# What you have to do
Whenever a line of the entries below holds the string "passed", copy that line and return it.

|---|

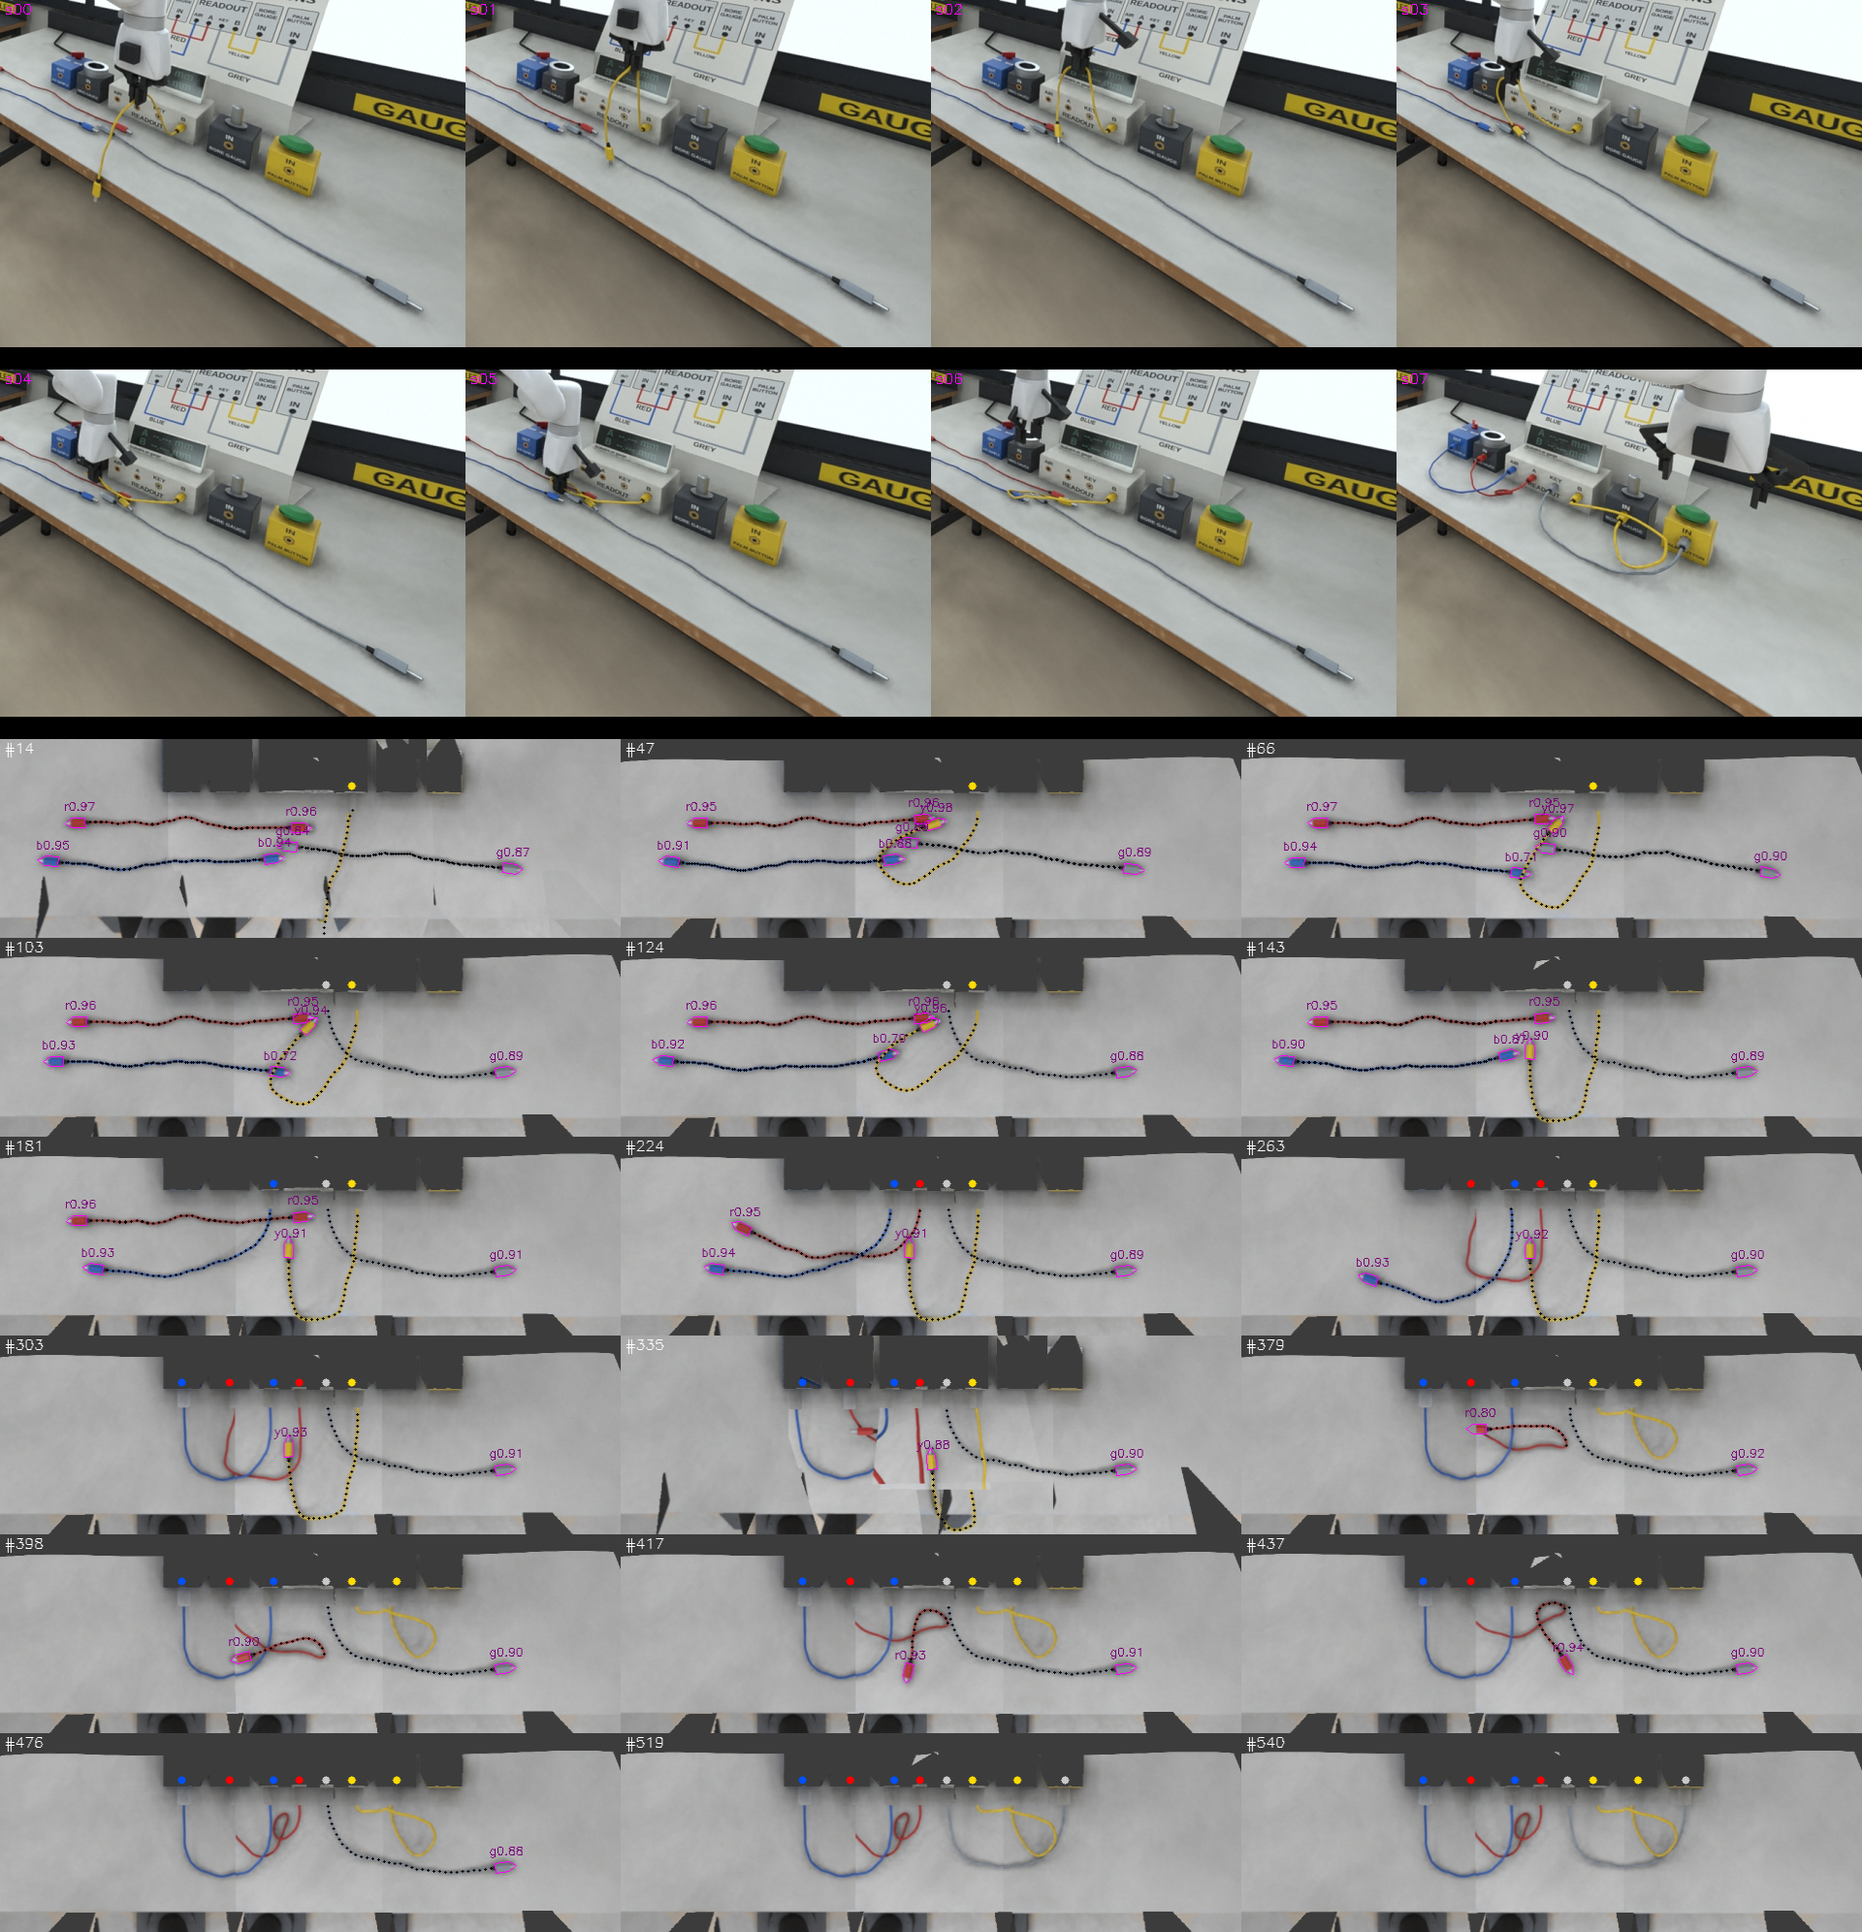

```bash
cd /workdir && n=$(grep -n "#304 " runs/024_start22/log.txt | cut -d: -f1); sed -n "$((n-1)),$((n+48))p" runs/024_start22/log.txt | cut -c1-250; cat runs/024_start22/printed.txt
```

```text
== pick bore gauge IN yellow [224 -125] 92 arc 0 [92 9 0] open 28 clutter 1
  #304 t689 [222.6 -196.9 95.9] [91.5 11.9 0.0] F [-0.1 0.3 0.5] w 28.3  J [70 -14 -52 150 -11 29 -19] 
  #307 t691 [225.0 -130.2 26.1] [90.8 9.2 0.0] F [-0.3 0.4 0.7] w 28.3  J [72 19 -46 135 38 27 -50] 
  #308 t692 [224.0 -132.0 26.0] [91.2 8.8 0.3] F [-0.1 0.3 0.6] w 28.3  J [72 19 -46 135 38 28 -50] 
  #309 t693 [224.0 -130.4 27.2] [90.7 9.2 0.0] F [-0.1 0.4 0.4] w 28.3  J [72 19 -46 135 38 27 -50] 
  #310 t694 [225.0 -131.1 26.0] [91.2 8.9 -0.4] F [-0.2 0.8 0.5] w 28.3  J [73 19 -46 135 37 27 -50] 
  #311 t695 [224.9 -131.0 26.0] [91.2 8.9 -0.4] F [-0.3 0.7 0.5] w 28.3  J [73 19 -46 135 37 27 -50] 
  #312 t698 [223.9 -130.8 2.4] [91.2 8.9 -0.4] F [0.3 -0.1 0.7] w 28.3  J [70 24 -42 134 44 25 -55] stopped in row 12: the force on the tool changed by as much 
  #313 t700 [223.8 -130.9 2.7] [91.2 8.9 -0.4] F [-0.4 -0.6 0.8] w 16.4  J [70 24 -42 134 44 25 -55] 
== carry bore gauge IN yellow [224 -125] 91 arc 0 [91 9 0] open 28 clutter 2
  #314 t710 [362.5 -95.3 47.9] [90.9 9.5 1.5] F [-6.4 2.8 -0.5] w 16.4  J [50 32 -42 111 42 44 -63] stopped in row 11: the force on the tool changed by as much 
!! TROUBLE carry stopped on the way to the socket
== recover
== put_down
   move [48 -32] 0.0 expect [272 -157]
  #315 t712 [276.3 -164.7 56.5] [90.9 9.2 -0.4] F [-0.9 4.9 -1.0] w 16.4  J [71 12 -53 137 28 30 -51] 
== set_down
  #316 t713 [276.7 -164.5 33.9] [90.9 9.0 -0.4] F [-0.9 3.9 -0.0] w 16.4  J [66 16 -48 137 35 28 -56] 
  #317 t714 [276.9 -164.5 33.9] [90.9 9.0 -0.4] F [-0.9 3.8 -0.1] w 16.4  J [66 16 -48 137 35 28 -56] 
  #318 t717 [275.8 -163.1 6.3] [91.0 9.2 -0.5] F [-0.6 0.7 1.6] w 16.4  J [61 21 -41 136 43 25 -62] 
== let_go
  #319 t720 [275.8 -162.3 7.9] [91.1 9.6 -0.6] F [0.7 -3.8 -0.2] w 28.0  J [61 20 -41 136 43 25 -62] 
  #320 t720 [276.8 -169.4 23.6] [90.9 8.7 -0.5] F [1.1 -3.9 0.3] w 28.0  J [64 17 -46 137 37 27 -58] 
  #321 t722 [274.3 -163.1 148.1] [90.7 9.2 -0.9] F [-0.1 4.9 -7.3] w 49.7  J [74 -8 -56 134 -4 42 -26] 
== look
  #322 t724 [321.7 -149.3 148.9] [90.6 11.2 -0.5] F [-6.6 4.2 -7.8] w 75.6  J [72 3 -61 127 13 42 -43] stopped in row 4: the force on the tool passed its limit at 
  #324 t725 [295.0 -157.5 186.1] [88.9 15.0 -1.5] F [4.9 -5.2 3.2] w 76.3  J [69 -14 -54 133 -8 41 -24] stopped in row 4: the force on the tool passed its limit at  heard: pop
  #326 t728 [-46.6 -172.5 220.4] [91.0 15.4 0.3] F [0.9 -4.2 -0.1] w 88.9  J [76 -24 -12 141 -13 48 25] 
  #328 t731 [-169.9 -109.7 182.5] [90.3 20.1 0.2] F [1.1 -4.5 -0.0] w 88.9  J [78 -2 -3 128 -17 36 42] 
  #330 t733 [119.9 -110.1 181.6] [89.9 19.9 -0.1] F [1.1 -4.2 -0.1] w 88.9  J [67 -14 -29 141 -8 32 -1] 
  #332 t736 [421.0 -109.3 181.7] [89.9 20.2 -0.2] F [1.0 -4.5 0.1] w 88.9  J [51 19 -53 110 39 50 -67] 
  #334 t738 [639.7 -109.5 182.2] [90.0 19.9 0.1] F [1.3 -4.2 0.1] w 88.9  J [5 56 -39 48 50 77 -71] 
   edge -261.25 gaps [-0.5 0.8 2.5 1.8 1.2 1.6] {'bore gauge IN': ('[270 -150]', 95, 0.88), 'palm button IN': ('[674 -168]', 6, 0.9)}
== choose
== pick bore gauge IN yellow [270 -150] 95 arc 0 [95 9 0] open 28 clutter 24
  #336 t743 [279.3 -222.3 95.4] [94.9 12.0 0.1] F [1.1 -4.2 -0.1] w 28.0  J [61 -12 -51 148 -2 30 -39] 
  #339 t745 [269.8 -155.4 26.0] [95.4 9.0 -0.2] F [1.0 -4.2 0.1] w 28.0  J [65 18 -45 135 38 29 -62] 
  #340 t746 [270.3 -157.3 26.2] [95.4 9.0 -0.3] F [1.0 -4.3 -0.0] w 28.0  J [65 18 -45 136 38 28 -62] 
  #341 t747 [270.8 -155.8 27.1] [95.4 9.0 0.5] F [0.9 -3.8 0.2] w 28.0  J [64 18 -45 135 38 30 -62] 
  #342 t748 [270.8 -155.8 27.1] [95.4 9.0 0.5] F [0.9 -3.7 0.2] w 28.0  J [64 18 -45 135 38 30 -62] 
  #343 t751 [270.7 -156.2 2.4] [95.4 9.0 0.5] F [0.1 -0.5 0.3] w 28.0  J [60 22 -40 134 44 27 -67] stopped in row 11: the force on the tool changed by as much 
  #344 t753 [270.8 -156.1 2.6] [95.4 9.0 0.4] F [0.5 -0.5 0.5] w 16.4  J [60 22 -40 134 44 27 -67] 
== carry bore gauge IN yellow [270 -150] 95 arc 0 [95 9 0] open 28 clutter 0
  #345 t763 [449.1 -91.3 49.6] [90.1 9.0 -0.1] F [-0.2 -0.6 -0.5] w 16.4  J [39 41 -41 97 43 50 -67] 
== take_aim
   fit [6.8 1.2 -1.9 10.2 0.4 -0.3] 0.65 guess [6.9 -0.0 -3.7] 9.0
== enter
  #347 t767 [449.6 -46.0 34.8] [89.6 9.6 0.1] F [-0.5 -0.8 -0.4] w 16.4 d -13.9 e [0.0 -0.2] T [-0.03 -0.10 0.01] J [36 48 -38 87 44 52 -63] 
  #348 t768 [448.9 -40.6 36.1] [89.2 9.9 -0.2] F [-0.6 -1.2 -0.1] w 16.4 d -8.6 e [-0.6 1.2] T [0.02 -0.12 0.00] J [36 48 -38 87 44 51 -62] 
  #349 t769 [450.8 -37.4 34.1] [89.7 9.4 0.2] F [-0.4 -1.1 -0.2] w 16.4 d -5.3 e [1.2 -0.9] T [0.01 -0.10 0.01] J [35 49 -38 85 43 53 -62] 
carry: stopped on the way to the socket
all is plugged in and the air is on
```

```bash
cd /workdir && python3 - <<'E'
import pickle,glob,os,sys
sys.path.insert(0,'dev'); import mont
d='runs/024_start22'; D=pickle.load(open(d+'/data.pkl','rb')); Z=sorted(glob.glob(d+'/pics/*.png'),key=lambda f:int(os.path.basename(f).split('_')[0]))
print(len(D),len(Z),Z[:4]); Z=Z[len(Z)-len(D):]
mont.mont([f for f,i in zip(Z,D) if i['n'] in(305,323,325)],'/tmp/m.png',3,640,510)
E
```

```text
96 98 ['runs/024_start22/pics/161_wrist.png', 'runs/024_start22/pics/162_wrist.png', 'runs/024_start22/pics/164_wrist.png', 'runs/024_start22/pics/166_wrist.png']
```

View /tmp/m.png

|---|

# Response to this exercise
  #322 t724 [321.7 -149.3 148.9] [90.6 11.2 -0.5] F [-6.6 4.2 -7.8] w 75.6  J [72 3 -61 127 13 42 -43] stopped in row 4: the force on the tool passed its limit at 
  #324 t725 [295.0 -157.5 186.1] [88.9 15.0 -1.5] F [4.9 -5.2 3.2] w 76.3  J [69 -14 -54 133 -8 41 -24] stopped in row 4: the force on the tool passed its limit at  heard: pop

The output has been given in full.